Golden Knights Playoff Tickets Remain The Hottest Show In Vegas
The Vegas Golden Knights continue to make history. One of only two teams to sweep in the Stanley Cup quarterfinals, the expansion team becomes the first in NHL team in history to move on to the conference semifinals, where they’ll play the San Jose Sharks.
If there was ever a question about how Vegas would receive a pro team, Knights fans are answering with plenty of support. According to TicketIQ.com, the current average asking price on the secondary market Golden Knights playoff tickets for the Sharks series is $402 – and $529 for games at T-Mobile Arena on the Las Vegas Strip. In the first round, fans paid an average of $484 on the secondary market for Knights home games.
The cost to see the Knights in the first round at home was the third highest across the NHL, behind only Toronto ($652) and Winnipeg ($489). How the second-round asking price will compare remains to be seen, as other series wrap up through the weekend.
The price just to have a seat at T-Mobile Arena is also high – the lowest get-in prices for the series was $156 for Game 1, while the highest is $270 for Game 7.
For comparison’s sake, the average asking price for a ticket at San Jose is $328 and the current get-in price for Games 3 and 4 is just over $100.
With $400 Tickets, The Golden Knights First-Ever Playoff Series Is Hottest Show In Vegas
The Vegas Golden Knights weren’t supposed to be a factor in the NHL this season, but in their inaugural season, the Golden Knights are, according to FiveThirtyEight, the best expansion team in any sport. Ever.
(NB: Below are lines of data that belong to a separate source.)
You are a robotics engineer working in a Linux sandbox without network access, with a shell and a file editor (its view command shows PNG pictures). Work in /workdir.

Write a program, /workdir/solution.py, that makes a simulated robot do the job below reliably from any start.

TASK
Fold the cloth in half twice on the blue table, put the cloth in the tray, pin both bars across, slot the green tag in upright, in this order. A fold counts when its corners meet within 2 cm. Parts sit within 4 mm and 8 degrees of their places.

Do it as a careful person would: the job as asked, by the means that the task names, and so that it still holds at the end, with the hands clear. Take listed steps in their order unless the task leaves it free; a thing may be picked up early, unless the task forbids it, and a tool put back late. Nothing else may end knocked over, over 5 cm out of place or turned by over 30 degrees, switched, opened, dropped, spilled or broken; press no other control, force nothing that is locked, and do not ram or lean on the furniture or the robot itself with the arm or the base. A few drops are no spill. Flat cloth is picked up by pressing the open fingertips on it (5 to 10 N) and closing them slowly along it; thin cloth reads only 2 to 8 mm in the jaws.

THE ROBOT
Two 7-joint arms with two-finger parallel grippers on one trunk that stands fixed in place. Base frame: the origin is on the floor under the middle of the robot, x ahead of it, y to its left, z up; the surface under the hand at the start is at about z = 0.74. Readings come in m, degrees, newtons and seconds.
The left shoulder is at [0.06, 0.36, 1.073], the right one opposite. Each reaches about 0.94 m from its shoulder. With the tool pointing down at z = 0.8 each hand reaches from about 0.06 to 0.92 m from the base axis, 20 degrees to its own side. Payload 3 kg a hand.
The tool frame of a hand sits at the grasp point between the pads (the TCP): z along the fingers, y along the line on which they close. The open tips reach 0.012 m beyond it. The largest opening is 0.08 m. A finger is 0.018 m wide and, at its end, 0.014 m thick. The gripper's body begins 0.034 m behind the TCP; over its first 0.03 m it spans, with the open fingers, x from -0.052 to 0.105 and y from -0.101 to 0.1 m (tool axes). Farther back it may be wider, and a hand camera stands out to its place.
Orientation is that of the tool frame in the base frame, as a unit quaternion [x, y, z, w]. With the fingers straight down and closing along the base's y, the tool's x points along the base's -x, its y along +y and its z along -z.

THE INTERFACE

So making the playoffs shouldn’t come as a surprise. And when the Golden Knights open the first round of the Stanley Cup Playoffs on Wednesday against the Los Angeles Kings, getting a ticket to T-Mobile Arena will cost a pretty penny.
The current average asking price on the secondary market for Golden Knights playoff tickets at home is $453. That number is 163 percent higher than the average price for Game 3 at Staples Center ($172) – and it represents a 131 percent increase over the average asking price for a regular-season game ($196).
The playoff opener won’t be the only pricey ticket at T-Mobile – the current average asking prices for Games 2 ($426) and 5 ($446) are already above $400. But most stunning may be this number: $501. According to TicketIQ.com, that is the current average asking price on the secondary market for a potential opening round Game 7 at T-Mobile Arena. The get-in price for that game is currently $350.
There isn’t a more expensive NHL playoff ticket anywhere in the U.S. In fact, the average asking price for Game 1 is second in the league to only the Maple Leafs – and they’ve been playing hockey in Toronto for more than 100 years.
The average asking price for all Vegas games at T-Mobile Arena is currently $453 while the average at Staples Center is $172.
With an 51-24 record, the Golden Knights won the Pacific Division and had the fourth-most wins in the NHL during the regular season. Only Atlantic Division winner Tampa Bay (54-23), Central Division winners Nashville (53-18) and Central Division runners-up Winnipeg (52-20) won more games this season.